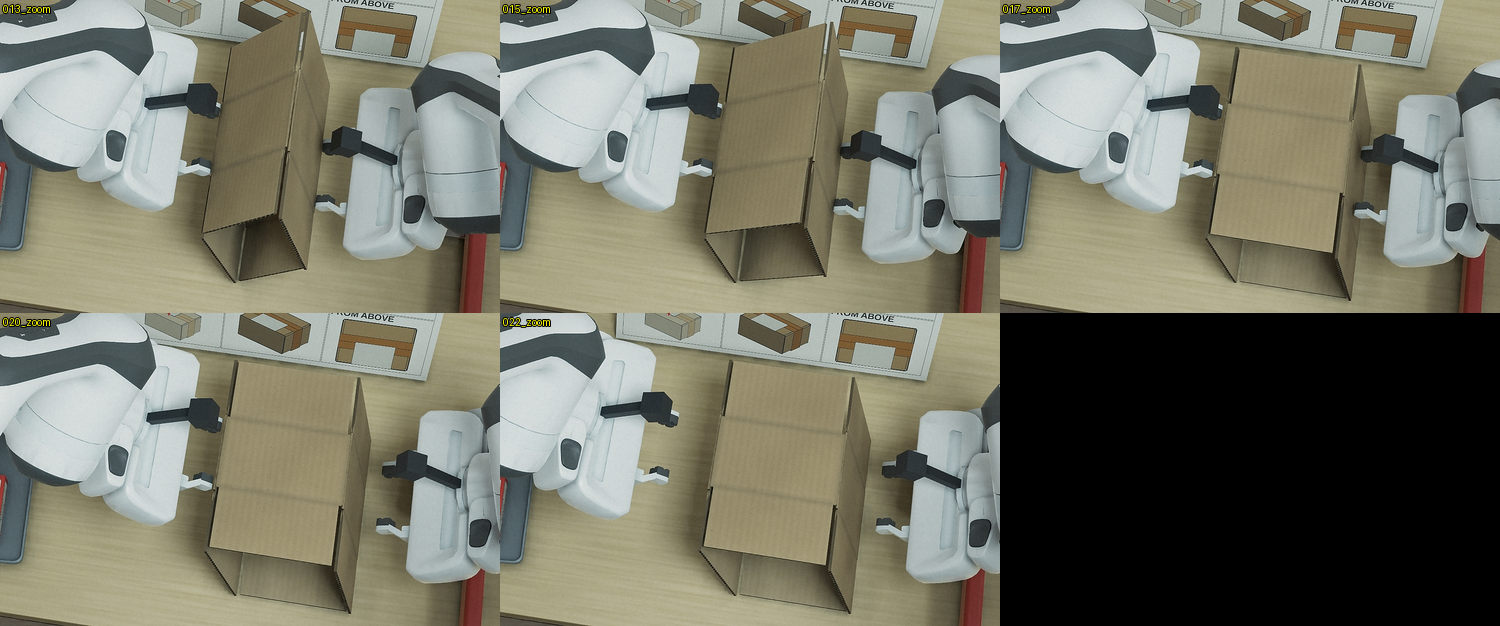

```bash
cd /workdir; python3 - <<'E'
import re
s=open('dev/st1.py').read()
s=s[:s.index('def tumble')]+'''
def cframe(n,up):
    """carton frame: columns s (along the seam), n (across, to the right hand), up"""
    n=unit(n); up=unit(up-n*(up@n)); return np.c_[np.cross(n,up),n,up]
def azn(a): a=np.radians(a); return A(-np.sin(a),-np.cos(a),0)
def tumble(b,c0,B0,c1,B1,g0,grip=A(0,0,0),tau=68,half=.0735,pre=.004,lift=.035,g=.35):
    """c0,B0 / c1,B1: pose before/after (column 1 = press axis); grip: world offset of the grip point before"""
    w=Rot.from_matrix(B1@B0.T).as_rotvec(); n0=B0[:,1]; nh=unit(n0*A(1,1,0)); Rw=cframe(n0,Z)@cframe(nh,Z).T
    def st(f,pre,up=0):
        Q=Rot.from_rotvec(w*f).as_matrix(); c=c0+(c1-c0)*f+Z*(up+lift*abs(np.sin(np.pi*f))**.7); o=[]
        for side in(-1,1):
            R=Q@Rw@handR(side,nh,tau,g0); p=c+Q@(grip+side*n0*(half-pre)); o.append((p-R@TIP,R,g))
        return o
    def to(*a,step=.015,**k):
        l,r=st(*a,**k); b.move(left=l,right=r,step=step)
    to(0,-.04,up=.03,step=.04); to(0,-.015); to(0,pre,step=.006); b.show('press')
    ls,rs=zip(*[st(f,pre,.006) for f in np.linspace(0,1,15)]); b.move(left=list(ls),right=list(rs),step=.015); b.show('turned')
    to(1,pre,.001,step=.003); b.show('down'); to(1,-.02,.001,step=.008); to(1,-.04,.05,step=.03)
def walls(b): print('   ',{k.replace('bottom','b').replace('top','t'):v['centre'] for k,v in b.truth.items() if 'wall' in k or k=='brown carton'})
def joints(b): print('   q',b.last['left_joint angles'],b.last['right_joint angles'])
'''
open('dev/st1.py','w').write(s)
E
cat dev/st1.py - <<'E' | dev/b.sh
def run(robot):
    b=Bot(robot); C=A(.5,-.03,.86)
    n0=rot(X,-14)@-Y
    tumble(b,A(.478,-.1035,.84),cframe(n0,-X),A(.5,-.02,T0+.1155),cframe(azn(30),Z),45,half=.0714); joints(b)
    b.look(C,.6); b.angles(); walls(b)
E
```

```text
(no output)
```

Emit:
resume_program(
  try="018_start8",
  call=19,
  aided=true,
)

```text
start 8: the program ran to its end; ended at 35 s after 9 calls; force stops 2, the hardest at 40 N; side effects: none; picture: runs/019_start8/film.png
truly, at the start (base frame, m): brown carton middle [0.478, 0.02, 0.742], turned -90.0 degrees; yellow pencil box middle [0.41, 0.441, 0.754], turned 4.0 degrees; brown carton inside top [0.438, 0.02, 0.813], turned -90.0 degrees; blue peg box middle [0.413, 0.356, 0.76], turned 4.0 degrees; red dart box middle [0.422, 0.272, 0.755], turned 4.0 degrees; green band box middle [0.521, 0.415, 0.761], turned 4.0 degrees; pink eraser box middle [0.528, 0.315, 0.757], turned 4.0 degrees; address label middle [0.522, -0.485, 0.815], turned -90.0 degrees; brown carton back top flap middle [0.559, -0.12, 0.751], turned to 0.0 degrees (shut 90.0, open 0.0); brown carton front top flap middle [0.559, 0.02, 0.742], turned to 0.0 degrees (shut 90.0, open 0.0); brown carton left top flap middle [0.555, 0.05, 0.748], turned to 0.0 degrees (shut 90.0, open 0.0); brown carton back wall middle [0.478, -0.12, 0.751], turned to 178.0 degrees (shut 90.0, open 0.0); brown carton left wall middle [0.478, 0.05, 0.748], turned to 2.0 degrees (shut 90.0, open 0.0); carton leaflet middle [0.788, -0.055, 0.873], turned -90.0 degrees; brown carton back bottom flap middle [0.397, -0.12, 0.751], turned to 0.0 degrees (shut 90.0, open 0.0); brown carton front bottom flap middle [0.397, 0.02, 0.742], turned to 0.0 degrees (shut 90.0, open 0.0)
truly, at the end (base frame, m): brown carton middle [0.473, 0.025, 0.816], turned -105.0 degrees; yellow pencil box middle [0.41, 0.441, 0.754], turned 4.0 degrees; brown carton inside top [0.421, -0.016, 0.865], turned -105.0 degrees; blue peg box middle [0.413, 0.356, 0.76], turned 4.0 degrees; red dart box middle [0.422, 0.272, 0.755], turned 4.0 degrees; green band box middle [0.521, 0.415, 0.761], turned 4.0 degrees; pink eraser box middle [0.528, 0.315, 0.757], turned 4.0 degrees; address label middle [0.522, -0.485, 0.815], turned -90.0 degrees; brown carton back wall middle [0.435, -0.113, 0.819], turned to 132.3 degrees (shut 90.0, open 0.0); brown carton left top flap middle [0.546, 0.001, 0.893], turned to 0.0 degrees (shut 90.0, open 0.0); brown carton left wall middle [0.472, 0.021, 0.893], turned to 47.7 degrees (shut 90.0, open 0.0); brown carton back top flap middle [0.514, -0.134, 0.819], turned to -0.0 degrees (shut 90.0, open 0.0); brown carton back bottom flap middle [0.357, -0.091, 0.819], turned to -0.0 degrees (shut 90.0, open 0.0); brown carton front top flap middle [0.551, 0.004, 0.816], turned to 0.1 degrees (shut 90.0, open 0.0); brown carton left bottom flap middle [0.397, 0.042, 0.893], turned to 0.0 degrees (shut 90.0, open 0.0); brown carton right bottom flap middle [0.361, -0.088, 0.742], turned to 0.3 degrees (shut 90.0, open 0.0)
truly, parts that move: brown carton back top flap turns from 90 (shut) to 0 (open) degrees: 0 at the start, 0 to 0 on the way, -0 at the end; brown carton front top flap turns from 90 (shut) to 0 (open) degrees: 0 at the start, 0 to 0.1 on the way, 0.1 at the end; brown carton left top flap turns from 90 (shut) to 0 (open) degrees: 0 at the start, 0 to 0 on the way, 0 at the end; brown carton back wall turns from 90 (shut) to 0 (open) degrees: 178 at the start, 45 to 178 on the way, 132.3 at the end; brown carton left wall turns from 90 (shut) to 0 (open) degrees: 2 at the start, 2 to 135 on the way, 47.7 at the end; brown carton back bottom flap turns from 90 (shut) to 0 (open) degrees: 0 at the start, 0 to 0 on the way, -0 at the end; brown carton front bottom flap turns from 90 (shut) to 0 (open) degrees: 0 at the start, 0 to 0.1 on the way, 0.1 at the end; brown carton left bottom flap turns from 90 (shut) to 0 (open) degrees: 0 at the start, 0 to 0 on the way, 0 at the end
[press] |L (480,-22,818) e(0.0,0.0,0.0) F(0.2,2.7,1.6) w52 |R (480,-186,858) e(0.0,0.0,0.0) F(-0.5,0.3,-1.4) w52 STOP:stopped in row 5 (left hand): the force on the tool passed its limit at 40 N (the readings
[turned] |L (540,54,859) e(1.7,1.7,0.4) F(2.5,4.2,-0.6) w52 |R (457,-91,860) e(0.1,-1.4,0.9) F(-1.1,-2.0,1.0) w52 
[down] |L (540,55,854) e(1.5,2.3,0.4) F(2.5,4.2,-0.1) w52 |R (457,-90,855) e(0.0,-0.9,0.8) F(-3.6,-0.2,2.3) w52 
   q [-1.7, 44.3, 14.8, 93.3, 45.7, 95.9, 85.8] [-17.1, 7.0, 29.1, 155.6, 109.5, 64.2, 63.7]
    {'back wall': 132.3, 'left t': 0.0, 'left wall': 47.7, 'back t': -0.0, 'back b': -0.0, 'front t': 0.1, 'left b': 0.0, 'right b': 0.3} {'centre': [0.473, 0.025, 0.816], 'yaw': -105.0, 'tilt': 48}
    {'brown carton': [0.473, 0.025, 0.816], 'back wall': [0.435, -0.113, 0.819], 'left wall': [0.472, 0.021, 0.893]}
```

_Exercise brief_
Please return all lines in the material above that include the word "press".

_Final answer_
    """c0,B0 / c1,B1: pose before/after (column 1 = press axis); grip: world offset of the grip point before"""
    to(0,-.04,up=.03,step=.04); to(0,-.015); to(0,pre,step=.006); b.show('press')
[press] |L (480,-22,818) e(0.0,0.0,0.0) F(0.2,2.7,1.6) w52 |R (480,-186,858) e(0.0,0.0,0.0) F(-0.5,0.3,-1.4) w52 STOP:stopped in row 5 (left hand): the force on the tool passed its limit at 40 N (the readings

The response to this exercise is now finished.